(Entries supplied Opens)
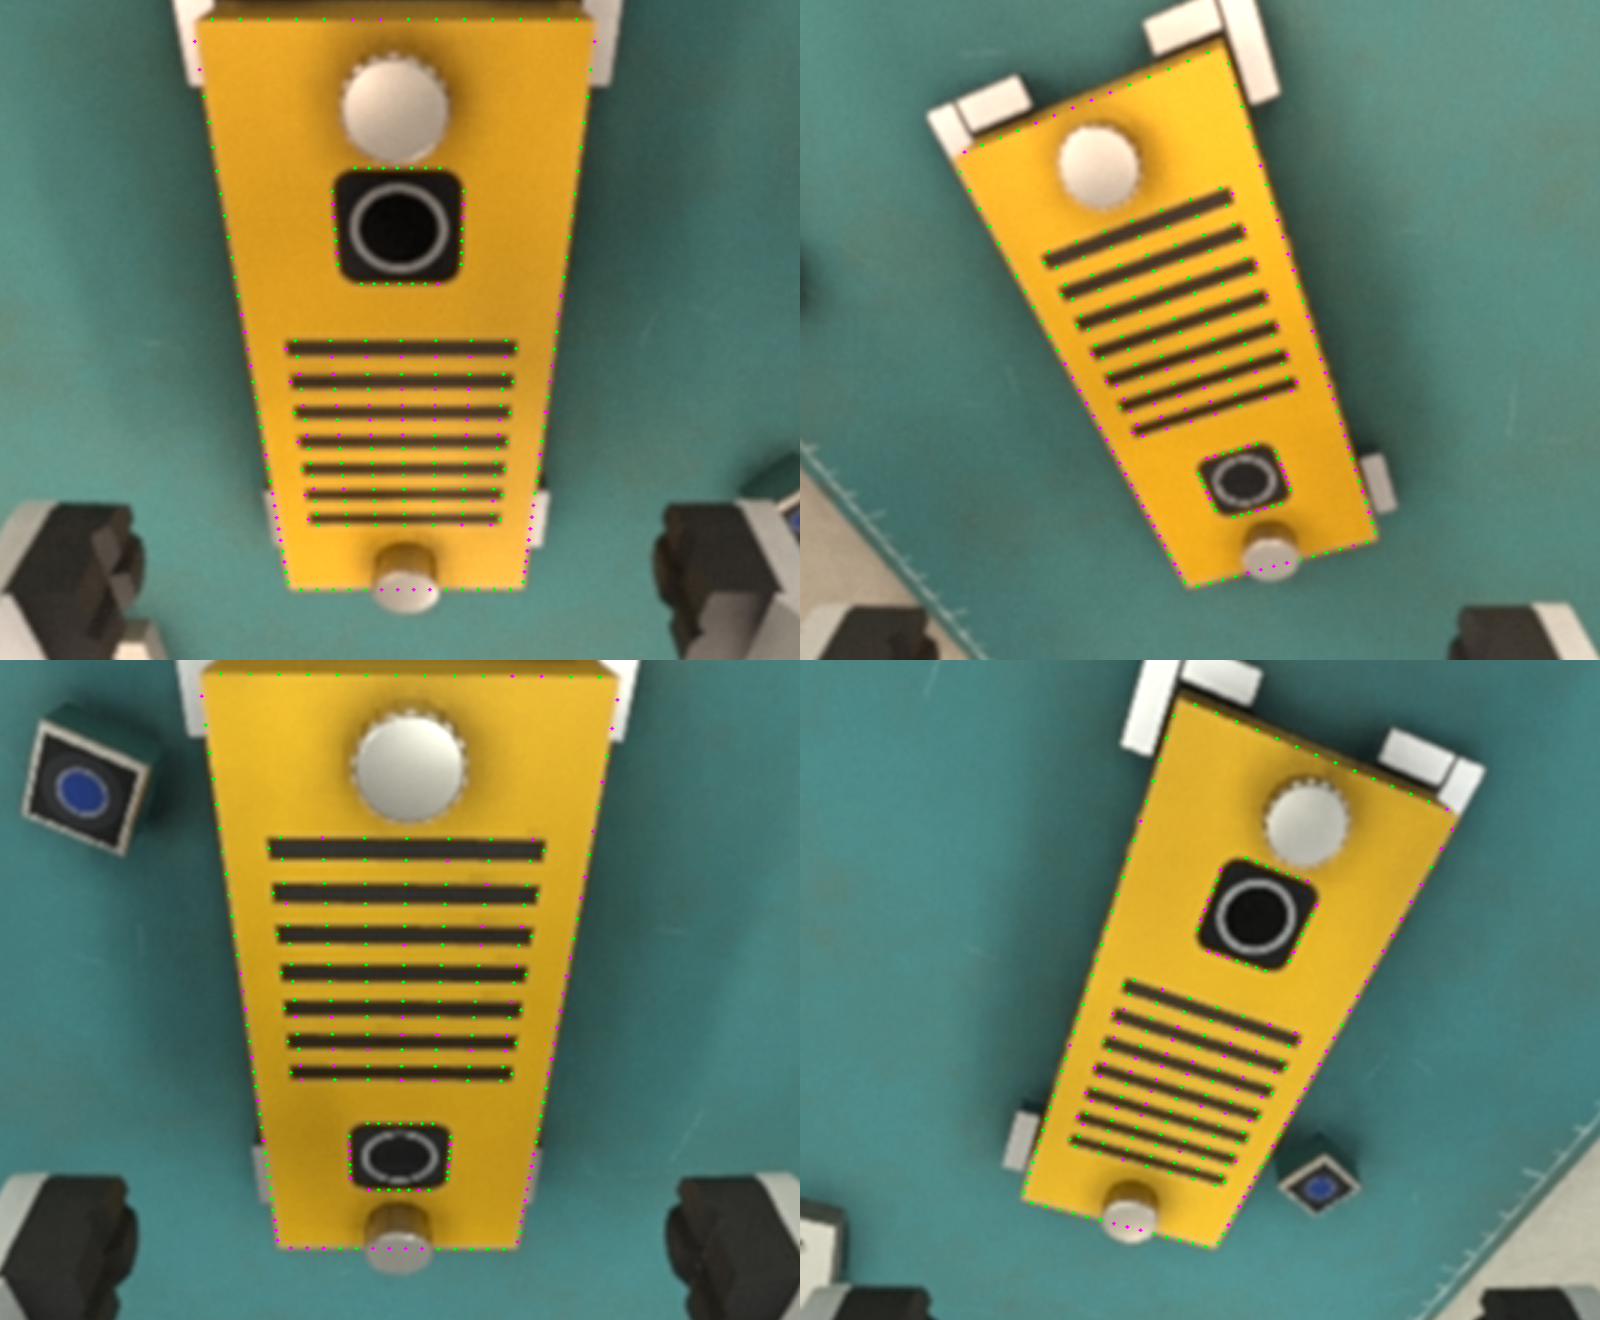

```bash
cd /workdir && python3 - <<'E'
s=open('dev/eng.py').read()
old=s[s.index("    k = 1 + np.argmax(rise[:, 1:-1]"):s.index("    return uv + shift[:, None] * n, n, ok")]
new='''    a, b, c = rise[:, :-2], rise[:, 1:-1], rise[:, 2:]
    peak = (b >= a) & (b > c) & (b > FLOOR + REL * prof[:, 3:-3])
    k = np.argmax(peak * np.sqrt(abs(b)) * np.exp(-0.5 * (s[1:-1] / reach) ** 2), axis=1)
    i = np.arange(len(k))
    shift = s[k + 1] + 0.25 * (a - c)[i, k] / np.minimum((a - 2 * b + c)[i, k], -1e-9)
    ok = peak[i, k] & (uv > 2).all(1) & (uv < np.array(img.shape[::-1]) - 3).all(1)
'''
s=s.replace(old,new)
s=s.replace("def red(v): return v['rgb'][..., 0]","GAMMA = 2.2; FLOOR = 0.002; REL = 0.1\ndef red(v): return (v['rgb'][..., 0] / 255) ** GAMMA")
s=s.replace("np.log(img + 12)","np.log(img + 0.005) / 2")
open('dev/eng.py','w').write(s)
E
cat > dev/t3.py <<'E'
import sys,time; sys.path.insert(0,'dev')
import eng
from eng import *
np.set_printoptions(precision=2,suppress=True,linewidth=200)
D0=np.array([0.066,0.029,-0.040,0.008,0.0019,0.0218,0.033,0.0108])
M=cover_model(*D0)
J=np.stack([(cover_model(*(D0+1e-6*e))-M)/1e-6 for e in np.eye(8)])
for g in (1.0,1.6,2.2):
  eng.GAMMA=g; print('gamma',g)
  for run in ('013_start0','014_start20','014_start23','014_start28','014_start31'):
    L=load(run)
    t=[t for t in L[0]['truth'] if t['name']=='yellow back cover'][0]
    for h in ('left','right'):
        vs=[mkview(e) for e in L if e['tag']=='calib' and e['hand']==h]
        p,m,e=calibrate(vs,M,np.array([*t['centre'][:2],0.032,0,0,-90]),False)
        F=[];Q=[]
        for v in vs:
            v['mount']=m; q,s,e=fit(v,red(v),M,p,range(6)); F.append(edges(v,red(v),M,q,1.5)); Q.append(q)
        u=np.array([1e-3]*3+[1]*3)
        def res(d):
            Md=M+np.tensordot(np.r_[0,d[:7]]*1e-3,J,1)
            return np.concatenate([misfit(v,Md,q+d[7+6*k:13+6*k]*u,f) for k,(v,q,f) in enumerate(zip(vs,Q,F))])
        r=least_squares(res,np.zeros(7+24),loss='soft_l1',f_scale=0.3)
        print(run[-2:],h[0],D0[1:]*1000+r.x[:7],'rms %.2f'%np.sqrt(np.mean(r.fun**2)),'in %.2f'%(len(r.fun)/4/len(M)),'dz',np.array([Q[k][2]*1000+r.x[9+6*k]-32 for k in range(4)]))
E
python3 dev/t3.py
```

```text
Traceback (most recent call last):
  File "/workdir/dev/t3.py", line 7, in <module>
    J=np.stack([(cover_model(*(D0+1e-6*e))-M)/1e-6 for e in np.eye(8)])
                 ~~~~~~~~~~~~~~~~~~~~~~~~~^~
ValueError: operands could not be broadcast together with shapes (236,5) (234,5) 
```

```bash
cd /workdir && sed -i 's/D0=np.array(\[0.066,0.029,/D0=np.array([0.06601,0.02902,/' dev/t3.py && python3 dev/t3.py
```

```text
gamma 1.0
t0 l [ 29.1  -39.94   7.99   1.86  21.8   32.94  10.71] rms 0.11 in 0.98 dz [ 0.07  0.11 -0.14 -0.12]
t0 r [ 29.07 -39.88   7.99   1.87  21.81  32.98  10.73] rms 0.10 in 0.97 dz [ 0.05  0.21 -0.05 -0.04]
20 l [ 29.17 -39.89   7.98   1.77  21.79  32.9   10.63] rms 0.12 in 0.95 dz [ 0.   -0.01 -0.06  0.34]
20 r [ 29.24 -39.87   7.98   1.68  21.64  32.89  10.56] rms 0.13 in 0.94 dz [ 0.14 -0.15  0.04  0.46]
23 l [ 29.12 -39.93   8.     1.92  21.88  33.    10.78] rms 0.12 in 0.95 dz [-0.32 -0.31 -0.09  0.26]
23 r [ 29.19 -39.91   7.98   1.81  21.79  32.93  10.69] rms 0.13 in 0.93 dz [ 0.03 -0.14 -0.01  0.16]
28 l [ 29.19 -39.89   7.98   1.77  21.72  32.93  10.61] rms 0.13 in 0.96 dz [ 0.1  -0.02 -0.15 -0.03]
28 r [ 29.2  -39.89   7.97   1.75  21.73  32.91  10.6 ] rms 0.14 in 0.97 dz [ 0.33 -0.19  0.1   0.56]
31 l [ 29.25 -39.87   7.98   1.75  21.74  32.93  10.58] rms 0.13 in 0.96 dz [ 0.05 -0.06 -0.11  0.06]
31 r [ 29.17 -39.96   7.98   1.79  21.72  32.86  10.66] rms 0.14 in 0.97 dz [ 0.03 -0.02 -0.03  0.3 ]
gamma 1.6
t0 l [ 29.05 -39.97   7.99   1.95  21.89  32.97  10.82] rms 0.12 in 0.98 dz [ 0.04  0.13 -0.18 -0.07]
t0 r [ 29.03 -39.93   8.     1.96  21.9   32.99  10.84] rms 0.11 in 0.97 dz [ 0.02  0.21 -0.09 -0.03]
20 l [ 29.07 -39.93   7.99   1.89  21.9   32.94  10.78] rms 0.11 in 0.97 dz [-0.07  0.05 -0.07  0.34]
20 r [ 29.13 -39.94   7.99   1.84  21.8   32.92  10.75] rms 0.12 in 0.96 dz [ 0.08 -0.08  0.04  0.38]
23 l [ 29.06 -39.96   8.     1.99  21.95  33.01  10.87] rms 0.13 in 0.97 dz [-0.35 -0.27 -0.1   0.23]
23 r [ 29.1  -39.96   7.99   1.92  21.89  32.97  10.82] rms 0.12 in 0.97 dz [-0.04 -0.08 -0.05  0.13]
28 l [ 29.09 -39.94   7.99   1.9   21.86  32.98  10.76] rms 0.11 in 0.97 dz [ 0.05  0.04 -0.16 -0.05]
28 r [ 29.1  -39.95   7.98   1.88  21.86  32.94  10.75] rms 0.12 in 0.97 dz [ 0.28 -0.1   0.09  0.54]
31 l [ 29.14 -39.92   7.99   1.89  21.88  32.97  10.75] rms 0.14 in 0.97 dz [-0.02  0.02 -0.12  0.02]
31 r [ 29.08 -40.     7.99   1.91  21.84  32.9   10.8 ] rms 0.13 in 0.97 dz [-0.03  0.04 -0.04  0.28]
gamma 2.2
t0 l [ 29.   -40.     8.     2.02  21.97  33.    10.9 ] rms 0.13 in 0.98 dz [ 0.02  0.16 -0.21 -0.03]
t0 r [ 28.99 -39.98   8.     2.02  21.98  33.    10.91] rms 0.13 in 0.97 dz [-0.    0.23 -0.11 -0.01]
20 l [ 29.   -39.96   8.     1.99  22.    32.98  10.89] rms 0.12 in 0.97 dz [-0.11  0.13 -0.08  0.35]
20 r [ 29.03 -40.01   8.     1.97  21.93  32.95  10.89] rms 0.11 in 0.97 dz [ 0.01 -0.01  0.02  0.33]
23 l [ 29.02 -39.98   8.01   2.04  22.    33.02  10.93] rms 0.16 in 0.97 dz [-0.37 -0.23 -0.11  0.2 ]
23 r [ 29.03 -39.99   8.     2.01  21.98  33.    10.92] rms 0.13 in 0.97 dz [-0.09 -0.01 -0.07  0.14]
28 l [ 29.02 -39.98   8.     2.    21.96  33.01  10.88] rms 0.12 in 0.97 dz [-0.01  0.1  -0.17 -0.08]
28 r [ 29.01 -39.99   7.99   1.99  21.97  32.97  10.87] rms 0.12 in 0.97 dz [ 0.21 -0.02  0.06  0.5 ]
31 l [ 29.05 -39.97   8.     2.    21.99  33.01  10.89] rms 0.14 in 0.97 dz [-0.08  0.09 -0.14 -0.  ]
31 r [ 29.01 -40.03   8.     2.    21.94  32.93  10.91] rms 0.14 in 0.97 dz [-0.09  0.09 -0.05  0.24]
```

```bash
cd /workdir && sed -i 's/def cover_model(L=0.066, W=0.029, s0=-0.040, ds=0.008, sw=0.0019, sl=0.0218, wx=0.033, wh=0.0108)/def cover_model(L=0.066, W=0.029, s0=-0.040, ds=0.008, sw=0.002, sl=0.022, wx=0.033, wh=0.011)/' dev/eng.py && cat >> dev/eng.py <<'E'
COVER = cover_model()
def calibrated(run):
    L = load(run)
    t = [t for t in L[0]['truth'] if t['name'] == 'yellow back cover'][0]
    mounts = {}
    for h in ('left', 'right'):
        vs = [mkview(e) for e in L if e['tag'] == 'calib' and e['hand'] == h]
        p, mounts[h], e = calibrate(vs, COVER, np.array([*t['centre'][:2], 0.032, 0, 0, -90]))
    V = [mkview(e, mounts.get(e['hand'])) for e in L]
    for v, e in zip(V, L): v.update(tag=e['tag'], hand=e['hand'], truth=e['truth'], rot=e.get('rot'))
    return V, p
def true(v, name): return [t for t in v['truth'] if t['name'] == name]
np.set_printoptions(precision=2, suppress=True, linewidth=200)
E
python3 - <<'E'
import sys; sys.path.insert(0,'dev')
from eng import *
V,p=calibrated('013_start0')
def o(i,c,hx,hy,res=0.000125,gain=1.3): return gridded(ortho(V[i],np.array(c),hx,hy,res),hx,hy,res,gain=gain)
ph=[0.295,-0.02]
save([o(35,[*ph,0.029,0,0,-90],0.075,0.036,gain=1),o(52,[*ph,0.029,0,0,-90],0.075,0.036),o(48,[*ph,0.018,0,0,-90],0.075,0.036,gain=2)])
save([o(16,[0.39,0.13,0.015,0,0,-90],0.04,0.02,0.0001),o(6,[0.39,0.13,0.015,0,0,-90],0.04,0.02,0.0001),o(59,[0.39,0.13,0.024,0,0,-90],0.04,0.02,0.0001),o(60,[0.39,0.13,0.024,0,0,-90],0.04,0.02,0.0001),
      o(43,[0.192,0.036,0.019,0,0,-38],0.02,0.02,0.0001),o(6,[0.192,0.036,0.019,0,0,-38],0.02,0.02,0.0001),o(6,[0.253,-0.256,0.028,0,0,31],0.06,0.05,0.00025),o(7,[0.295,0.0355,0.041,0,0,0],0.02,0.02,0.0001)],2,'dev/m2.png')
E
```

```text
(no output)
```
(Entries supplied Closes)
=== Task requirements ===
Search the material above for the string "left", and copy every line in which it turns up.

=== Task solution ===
    for h in ('left','right'):
    for h in ('left', 'right'):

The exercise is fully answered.